Greek workers strike over austerity, bailout reform

DW — Getting around Greece proved a challenge on Wednesday as a nationwide labour strike gripped the country.

Public transportation was disrupted; some flights cancelled and ferries were left in their docks.

Led by both the private and public sector unions, workers protested ongoing austerity measures as well as looming new cuts expected this summer.

Striking workers, pensioners and students were expected to march through central Athens around noon local time.

“The government, which implements the same policies that have destroyed the people and the economy, is loading the back of workers and pensioners with new unbearable measures,” GSEE union said in a statement.

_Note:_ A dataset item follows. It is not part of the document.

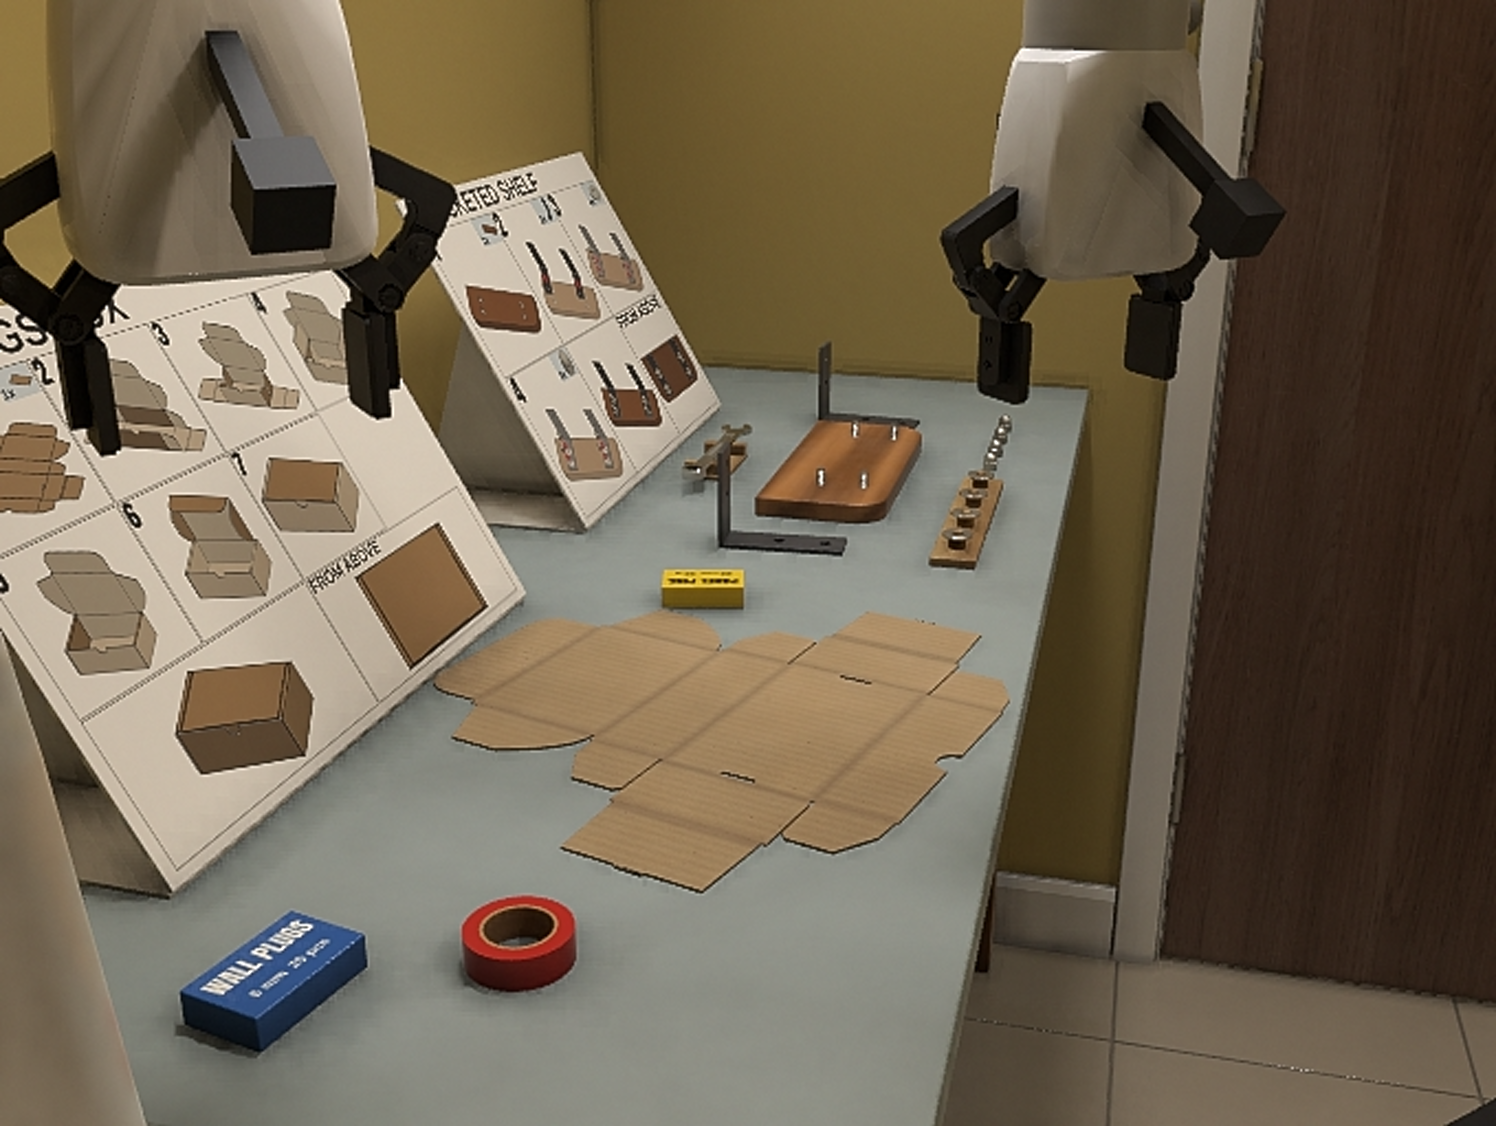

Successive governments since 2010, including that of current Prime Minister Alexis Tsipras, have been forced to impose onerous austerity measures. They have slashed pensions, welfare provision, reduced the number of public sector workers – which in Greece includes doctors nurses and teachers and hiked taxes.

Prime Minister Tsipras signed-up the country for the latest international bailout in 2015, despite strong public opposition. The bailout programme is supposed to come to an end in August.

The current government gave in to lenders’ demands for extending pension cuts and tax hikes in 2019 and 2020, measures that were approved by an overwhelming majority in the Greek parliament. However, the government has promised to reinstate collective bargaining, a right enshrined in European labour law, and increase the minimum wage in the post-bailout period, subject to approval by the lenders.

Despite an economic rebound in 2017 a broad segment of the public remains angry and has vowed more protests are coming.

“For workers, pensioners and the unemployed, the end of the bailout in August 2018 is not an automated process which will bring prosperity, but the beginning of new struggles,” according to a statement put out by the dockworkers’ union, which also joined the walkout.